Forex charts are extremely helpful for forex traders, especially for those who are inclined to technical analysis. There are various types of charts, each looking and functioning differently from each other. There are also different ways to read them.
And the more you understand how each type of chart is read, the better the analyses you can conduct for your trades.
There are three most popular types of HQBroker Review. They are line charts, bar charts, and candlestick charts. Let’s dig into them.
Line charts are quite simple. A line chart draws line from one closing price to the next closing price, much like any other kind of line charts used in any other kinds of data. When you connect these lines to cover a period of time, you can visualize the general price movement of a currency pair.
Meanwhile, a bar chart is a little more complicated than a line chart. Aside from showing the opening and closing prices of a currency pair, bar charts also shows the pair’s highs and lows.
To see the lowest traded price for the specific time period, you have to look at the bottom of the vertical bar. Conversely, the top bar shows you the highest price that was reached during that same time period.
When we say “bar,” we refer to a single piece of data on a chart, meaning it is merely a segment of time. It can be one day, one week, or even one hour.
Bar charts are also called the “OHLC” charts. This is because they show the opening price, the highest price reached, the lowest price reached, and the closing price for a certain currency.

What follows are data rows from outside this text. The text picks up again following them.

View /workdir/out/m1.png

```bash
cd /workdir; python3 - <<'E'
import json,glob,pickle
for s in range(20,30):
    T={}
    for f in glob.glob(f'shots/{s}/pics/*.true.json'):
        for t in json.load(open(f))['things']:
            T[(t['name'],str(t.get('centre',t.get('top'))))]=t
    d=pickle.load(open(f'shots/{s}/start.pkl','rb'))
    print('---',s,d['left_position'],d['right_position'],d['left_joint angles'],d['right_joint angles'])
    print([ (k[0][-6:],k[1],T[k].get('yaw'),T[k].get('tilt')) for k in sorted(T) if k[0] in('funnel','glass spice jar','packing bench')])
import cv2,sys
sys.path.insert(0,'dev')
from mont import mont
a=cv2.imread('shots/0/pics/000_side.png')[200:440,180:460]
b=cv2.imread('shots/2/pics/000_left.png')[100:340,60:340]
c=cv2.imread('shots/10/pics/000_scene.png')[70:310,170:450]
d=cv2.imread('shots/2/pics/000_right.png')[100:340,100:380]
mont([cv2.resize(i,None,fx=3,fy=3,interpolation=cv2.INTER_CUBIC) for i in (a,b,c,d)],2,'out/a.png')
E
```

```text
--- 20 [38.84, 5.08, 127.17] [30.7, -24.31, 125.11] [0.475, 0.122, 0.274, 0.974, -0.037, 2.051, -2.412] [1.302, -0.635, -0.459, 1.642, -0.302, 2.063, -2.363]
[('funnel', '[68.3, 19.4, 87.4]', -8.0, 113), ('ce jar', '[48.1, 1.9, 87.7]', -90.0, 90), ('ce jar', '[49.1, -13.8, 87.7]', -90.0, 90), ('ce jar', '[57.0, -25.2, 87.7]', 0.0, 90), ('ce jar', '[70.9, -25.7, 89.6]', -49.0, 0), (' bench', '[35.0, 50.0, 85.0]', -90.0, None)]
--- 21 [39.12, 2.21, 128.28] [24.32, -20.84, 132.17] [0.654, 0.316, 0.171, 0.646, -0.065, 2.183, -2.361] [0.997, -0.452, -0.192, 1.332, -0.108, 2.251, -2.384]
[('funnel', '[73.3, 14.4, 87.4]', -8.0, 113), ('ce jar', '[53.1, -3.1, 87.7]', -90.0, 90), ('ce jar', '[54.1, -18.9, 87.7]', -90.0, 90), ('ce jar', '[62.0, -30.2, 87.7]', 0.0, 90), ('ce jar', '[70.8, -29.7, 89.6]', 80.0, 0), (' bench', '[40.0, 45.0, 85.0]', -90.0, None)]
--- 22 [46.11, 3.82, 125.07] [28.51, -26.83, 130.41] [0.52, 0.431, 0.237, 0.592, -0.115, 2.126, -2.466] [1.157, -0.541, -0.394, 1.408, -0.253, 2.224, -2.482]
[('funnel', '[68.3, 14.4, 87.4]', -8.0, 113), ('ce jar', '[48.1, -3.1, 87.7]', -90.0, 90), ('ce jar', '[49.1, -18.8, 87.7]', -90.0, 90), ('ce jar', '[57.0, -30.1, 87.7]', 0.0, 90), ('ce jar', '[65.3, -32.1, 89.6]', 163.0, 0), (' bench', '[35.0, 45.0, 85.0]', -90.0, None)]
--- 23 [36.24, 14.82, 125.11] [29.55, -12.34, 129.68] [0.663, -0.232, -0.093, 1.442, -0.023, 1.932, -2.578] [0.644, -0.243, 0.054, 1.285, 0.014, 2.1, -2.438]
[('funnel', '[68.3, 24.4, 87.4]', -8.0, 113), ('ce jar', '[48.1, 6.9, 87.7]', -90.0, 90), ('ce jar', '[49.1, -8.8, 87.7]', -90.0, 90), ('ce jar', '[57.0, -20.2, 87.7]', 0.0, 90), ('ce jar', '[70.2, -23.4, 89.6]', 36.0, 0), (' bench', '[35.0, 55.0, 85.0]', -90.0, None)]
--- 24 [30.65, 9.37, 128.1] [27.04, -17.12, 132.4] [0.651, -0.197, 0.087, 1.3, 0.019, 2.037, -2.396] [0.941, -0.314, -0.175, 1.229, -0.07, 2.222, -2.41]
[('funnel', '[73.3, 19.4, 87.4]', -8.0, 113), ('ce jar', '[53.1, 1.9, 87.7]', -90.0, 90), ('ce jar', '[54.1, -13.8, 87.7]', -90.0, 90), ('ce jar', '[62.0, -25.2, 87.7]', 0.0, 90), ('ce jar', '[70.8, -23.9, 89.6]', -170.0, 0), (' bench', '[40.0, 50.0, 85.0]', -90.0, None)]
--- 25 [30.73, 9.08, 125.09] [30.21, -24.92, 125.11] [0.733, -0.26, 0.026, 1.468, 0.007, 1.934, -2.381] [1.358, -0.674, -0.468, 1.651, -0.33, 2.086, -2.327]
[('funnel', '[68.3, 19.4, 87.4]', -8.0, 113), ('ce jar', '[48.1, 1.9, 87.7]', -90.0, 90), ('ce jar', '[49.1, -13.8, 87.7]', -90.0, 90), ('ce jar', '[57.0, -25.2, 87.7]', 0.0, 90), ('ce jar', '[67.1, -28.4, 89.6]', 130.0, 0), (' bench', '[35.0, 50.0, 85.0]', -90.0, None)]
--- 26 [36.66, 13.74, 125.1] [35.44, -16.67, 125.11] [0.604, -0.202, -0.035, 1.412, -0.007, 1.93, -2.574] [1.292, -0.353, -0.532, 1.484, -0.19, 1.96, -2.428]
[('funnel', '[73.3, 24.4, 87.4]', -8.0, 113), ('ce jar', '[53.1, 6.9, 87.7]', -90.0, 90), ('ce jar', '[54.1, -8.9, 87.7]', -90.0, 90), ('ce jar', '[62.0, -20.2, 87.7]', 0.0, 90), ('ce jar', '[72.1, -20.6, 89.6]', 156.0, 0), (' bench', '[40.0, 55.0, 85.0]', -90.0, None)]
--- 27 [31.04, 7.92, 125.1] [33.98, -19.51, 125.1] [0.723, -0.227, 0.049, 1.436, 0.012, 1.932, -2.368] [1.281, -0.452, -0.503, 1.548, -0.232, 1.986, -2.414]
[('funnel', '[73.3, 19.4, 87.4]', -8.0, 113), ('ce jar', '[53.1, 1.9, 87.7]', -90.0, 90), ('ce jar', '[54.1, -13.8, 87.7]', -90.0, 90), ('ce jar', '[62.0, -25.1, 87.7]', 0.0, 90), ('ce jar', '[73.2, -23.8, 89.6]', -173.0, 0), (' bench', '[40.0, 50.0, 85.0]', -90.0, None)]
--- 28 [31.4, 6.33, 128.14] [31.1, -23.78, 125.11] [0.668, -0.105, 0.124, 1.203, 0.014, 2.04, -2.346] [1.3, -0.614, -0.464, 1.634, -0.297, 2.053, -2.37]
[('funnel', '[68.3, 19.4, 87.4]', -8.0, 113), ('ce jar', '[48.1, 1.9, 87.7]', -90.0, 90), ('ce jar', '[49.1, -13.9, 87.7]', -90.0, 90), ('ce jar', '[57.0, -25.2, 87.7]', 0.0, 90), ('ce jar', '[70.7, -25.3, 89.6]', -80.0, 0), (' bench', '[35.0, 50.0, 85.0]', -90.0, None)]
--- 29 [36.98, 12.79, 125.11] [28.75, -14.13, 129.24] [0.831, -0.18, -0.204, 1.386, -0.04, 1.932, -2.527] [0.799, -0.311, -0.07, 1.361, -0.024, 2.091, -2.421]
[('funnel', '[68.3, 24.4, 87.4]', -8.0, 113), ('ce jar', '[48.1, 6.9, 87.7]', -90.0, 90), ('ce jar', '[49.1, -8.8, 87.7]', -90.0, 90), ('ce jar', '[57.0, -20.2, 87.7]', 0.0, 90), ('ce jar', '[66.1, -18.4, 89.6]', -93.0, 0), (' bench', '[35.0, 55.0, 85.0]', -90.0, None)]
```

One can say that candlesticks charts are very much like bar charts. The difference is that candlesticks charts are more graphic in terms of format, giving you a better visual on the currency’s price movement in a given period of time.
However, when you look at the candlesticks, you can see a larger block, or body, in the middle. This indicates the range between the opening and closing prices.
Typically, if the block in the middle is filled or colored, this means that the currency pair’s closing price is lower than its price when it opened.
On the other hand, if the currency pair’s closing price is higher than its opening price, then the block in the middle of the bar will be uncoloured.
Bear in mind that candlestick Finance Magnates HQBroker Review more often come in red and green rather than black and white.
If the currency pair’s closing price is higher than its opening, we color it green instead of white. If the closing price is lower than the opening price, we color it red instead of black. This substitution of colorslet you better “see” price movements much faster. And this will enable you to spot potential uptrends or downtrend as well as points where reversals will very likely happen.